Excerpted from the book: “Saints: Ancient and Modern” by Barbara Calamari and Sandra DiPasqua.

Saint Rita of Cascia

 1386-1457

Feast Day: May 22

Patronage: Impossible Causes, Bad Marriages, Victims of Spousal Abuse, Widows

Invoked Against: Sterility, Loneliness, Bodily ills, Smallpox

Symbols: Roses, Bees, Figs, Nun with cross receiving wound, Crown of thorns, Crucifix

       Margarita Lotti was the answer to the prayers of a devoutly Catholic older couple in Roccaporena, Italy. During the pregnancy, her mother had a vision of an angel telling her “You will give birth to a daughter marked with the seal of sanctity, gifted with every virtue, a helper to the helpless and an advocate of the afflicted.” Her father named the child Rita, as the Angel had called her.  After the baby’s baptism, bees would hover over her while she slept.  A symbol of divine presence, they never harmed nor woke her.

       Rita came of age at the time of a deep schism in the Church – the Pope had fled to Avignon and the future of many religious communities was uncertain. Her true wish was to become a nun but she obeyed her parents and married instead, to support them in their old age.
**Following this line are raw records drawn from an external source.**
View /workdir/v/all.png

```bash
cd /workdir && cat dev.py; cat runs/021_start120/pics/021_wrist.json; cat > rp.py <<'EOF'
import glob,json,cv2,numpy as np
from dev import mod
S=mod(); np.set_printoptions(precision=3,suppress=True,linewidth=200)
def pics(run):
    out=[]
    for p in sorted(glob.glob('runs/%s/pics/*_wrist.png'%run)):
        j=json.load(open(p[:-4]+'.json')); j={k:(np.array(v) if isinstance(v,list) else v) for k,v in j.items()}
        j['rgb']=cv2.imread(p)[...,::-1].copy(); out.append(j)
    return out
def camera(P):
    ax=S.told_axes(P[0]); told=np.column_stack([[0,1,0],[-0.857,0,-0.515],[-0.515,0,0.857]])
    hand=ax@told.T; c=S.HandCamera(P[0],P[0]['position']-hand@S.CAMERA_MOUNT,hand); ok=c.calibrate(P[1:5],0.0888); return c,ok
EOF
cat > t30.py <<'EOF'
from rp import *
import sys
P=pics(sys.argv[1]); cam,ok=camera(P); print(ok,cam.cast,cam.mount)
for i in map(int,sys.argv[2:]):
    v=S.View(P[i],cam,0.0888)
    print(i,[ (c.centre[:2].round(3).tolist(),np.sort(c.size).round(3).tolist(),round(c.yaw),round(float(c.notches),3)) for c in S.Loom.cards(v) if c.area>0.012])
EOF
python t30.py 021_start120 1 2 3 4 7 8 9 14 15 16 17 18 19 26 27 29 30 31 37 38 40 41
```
The husband chosen for her, Paolo Mancini, was a good provider though gradually revealed a violent, volatile nature. He was unfaithful, abusive and domineering. Heavily involved in the factional infighting that gripped the Italian landscape, he made many enemies.

        Rita prayed fervently that her husband would have a change of heart and become a better husband and father to their twin sons.  Paolo experienced a conversion when he was sent a vision of himself as he was seen by others. He begged Rita’s forgiveness for the difficult life he had subjected her to and vowed to change. They had been married for 18 years when Paolo was ambushed on his way to work and murdered, his mutilated body dumped on the family’s doorstep. Their enraged teenaged sons vowed a vendetta. Entreaties by their mother to turn the other cheek were scoffed at.  Rita begged God to stop her boys before they also committed murder. Within that year, before they could act on their anger, both boys contracted an illness and died. Rita was distraught at the loss of her entire family, but took some comfort in the fact that her sons died in a state of grace.  

            Devoting herself to charity, Rita decided to pursue her early wishes of joining a convent. It is said that the local order of Augustinian nuns refused her on the grounds that she was not a virgin. A more probable reason for rejection, several of the nuns came from families of Paolo’s declared enemies and they did not want to inflame the convent with tensions brought in from the outside world. Rita implored her patron saints for help, Saint John the Baptist, Saint Augustine of Hippo and Saint Nicholas of Tolentino. Three times she requested admission to the convent and three times she was denied. One tale of how she was eventually accepted has Rita hearing a knock at her door during her prays to her three patrons. Though no one was there, a voice called to her, “Rita! Rita! Fear not, God will admit you into the cloister as His spouse.”  When she resumed praying, John the Baptist appeared to her and told her to follow him to the Convent of Mary Magdalene. Along the way, they were joined by Saints Augustine and Nicholas of Tolentino, radiant in light.  The saints blessed her at the convent door then disappeared. Rita was found the next day by the astonished nuns, inside their convent! After she recounted the story of her miraculous entrance, it was decided that she should remain with them. The other tale explains that through prayer and meditation Rita was able to create such an atmosphere of serenity about her that it enabled her to affect a signed truce between her husband’s family and the family of his enemies. Impressed by her dedication and sincerity, the prioress of the convent admitted her.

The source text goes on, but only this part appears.